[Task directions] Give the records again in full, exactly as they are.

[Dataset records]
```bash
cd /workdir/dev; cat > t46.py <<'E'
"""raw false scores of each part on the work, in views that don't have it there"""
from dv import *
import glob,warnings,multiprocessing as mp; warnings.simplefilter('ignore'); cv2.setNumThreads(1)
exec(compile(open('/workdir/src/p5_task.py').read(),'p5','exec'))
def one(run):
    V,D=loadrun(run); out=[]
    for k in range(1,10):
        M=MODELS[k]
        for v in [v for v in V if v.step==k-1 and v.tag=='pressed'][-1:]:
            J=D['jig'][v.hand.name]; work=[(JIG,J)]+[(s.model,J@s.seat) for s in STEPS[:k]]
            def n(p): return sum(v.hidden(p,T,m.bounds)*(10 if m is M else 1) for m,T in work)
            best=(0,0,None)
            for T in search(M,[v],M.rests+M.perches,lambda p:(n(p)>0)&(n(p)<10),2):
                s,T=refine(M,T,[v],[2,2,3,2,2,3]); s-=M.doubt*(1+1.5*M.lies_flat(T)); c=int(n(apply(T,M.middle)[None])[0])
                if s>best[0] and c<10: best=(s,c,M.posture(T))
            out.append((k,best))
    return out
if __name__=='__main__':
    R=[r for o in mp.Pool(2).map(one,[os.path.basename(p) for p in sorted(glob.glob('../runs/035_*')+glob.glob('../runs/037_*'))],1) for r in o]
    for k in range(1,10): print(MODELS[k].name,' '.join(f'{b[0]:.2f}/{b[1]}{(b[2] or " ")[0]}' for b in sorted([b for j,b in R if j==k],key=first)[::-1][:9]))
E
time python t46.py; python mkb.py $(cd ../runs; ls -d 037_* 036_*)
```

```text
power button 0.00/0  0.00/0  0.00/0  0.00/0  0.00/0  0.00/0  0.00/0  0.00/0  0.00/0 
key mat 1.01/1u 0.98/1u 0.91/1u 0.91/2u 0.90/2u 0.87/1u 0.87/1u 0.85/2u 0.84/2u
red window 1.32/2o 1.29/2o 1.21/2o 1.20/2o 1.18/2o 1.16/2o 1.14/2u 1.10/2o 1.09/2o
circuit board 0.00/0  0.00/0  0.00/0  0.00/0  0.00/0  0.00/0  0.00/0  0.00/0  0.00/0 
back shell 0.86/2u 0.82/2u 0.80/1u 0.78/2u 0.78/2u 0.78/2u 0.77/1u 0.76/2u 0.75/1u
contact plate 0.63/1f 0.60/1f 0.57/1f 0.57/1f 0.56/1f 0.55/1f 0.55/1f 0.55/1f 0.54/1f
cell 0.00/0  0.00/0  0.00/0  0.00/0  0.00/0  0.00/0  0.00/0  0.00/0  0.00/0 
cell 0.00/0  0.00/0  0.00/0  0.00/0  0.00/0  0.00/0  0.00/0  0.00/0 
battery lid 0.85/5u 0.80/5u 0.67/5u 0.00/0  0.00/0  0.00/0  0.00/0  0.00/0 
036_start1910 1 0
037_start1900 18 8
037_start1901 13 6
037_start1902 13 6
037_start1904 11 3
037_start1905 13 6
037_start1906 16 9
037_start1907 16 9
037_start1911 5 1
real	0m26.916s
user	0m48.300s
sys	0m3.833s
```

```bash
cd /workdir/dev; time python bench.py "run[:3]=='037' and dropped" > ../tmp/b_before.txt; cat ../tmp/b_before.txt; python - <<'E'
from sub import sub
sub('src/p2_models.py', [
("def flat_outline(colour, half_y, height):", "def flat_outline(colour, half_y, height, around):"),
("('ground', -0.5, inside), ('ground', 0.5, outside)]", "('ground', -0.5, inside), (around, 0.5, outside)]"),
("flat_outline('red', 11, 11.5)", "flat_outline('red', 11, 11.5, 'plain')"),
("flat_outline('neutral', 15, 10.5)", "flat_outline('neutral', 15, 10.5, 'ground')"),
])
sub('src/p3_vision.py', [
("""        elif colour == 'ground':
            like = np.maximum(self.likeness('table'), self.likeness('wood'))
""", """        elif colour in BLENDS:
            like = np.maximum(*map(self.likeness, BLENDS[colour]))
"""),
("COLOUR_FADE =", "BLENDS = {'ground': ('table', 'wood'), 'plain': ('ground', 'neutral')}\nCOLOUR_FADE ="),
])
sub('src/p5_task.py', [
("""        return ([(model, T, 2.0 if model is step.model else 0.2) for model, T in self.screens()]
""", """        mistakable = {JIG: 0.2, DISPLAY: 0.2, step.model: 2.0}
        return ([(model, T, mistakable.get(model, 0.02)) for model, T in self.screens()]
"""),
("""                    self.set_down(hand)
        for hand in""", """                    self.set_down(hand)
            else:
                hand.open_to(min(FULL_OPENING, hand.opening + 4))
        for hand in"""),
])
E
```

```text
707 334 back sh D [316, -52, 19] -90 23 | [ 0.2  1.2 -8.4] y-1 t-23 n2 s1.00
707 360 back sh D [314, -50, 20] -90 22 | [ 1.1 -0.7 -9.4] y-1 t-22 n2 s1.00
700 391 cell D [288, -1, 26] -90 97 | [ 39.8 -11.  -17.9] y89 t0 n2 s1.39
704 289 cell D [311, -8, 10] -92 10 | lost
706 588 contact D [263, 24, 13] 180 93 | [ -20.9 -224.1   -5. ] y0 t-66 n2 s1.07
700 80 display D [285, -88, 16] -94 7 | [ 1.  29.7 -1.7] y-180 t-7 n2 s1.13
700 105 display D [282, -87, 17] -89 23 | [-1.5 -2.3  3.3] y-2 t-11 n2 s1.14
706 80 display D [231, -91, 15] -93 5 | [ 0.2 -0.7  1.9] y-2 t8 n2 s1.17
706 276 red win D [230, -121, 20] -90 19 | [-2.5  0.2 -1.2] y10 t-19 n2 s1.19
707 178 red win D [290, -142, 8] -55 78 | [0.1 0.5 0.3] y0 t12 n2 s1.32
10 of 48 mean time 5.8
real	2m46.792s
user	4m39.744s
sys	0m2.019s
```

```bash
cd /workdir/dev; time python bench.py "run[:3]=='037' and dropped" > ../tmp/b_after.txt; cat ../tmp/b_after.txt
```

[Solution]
```bash
cd /workdir/dev; cat > t46.py <<'E'
"""raw false scores of each part on the work, in views that don't have it there"""
from dv import *
import glob,warnings,multiprocessing as mp; warnings.simplefilter('ignore'); cv2.setNumThreads(1)
exec(compile(open('/workdir/src/p5_task.py').read(),'p5','exec'))
def one(run):
    V,D=loadrun(run); out=[]
    for k in range(1,10):
        M=MODELS[k]
        for v in [v for v in V if v.step==k-1 and v.tag=='pressed'][-1:]:
            J=D['jig'][v.hand.name]; work=[(JIG,J)]+[(s.model,J@s.seat) for s in STEPS[:k]]
            def n(p): return sum(v.hidden(p,T,m.bounds)*(10 if m is M else 1) for m,T in work)
            best=(0,0,None)
            for T in search(M,[v],M.rests+M.perches,lambda p:(n(p)>0)&(n(p)<10),2):
                s,T=refine(M,T,[v],[2,2,3,2,2,3]); s-=M.doubt*(1+1.5*M.lies_flat(T)); c=int(n(apply(T,M.middle)[None])[0])
                if s>best[0] and c<10: best=(s,c,M.posture(T))
            out.append((k,best))
    return out
if __name__=='__main__':
    R=[r for o in mp.Pool(2).map(one,[os.path.basename(p) for p in sorted(glob.glob('../runs/035_*')+glob.glob('../runs/037_*'))],1) for r in o]
    for k in range(1,10): print(MODELS[k].name,' '.join(f'{b[0]:.2f}/{b[1]}{(b[2] or " ")[0]}' for b in sorted([b for j,b in R if j==k],key=first)[::-1][:9]))
E
time python t46.py; python mkb.py $(cd ../runs; ls -d 037_* 036_*)
```

```text
power button 0.00/0  0.00/0  0.00/0  0.00/0  0.00/0  0.00/0  0.00/0  0.00/0  0.00/0 
key mat 1.01/1u 0.98/1u 0.91/1u 0.91/2u 0.90/2u 0.87/1u 0.87/1u 0.85/2u 0.84/2u
red window 1.32/2o 1.29/2o 1.21/2o 1.20/2o 1.18/2o 1.16/2o 1.14/2u 1.10/2o 1.09/2o
circuit board 0.00/0  0.00/0  0.00/0  0.00/0  0.00/0  0.00/0  0.00/0  0.00/0  0.00/0 
back shell 0.86/2u 0.82/2u 0.80/1u 0.78/2u 0.78/2u 0.78/2u 0.77/1u 0.76/2u 0.75/1u
contact plate 0.63/1f 0.60/1f 0.57/1f 0.57/1f 0.56/1f 0.55/1f 0.55/1f 0.55/1f 0.54/1f
cell 0.00/0  0.00/0  0.00/0  0.00/0  0.00/0  0.00/0  0.00/0  0.00/0  0.00/0 
cell 0.00/0  0.00/0  0.00/0  0.00/0  0.00/0  0.00/0  0.00/0  0.00/0 
battery lid 0.85/5u 0.80/5u 0.67/5u 0.00/0  0.00/0  0.00/0  0.00/0  0.00/0 
036_start1910 1 0
037_start1900 18 8
037_start1901 13 6
037_start1902 13 6
037_start1904 11 3
037_start1905 13 6
037_start1906 16 9
037_start1907 16 9
037_start1911 5 1
real	0m26.916s
user	0m48.300s
sys	0m3.833s
```

```bash
cd /workdir/dev; time python bench.py "run[:3]=='037' and dropped" > ../tmp/b_before.txt; cat ../tmp/b_before.txt; python - <<'E'
from sub import sub
sub('src/p2_models.py', [
("def flat_outline(colour, half_y, height):", "def flat_outline(colour, half_y, height, around):"),
("('ground', -0.5, inside), ('ground', 0.5, outside)]", "('ground', -0.5, inside), (around, 0.5, outside)]"),
("flat_outline('red', 11, 11.5)", "flat_outline('red', 11, 11.5, 'plain')"),
("flat_outline('neutral', 15, 10.5)", "flat_outline('neutral', 15, 10.5, 'ground')"),
])
sub('src/p3_vision.py', [
("""        elif colour == 'ground':
            like = np.maximum(self.likeness('table'), self.likeness('wood'))
""", """        elif colour in BLENDS:
            like = np.maximum(*map(self.likeness, BLENDS[colour]))
"""),
("COLOUR_FADE =", "BLENDS = {'ground': ('table', 'wood'), 'plain': ('ground', 'neutral')}\nCOLOUR_FADE ="),
])
sub('src/p5_task.py', [
("""        return ([(model, T, 2.0 if model is step.model else 0.2) for model, T in self.screens()]
""", """        mistakable = {JIG: 0.2, DISPLAY: 0.2, step.model: 2.0}
        return ([(model, T, mistakable.get(model, 0.02)) for model, T in self.screens()]
"""),
("""                    self.set_down(hand)
        for hand in""", """                    self.set_down(hand)
            else:
                hand.open_to(min(FULL_OPENING, hand.opening + 4))
        for hand in"""),
])
E
```

```text
707 334 back sh D [316, -52, 19] -90 23 | [ 0.2  1.2 -8.4] y-1 t-23 n2 s1.00
707 360 back sh D [314, -50, 20] -90 22 | [ 1.1 -0.7 -9.4] y-1 t-22 n2 s1.00
700 391 cell D [288, -1, 26] -90 97 | [ 39.8 -11.  -17.9] y89 t0 n2 s1.39
704 289 cell D [311, -8, 10] -92 10 | lost
706 588 contact D [263, 24, 13] 180 93 | [ -20.9 -224.1   -5. ] y0 t-66 n2 s1.07
700 80 display D [285, -88, 16] -94 7 | [ 1.  29.7 -1.7] y-180 t-7 n2 s1.13
700 105 display D [282, -87, 17] -89 23 | [-1.5 -2.3  3.3] y-2 t-11 n2 s1.14
706 80 display D [231, -91, 15] -93 5 | [ 0.2 -0.7  1.9] y-2 t8 n2 s1.17
706 276 red win D [230, -121, 20] -90 19 | [-2.5  0.2 -1.2] y10 t-19 n2 s1.19
707 178 red win D [290, -142, 8] -55 78 | [0.1 0.5 0.3] y0 t12 n2 s1.32
10 of 48 mean time 5.8
real	2m46.792s
user	4m39.744s
sys	0m2.019s
```

```bash
cd /workdir/dev; time python bench.py "run[:3]=='037' and dropped" > ../tmp/b_after.txt; cat ../tmp/b_after.txt
```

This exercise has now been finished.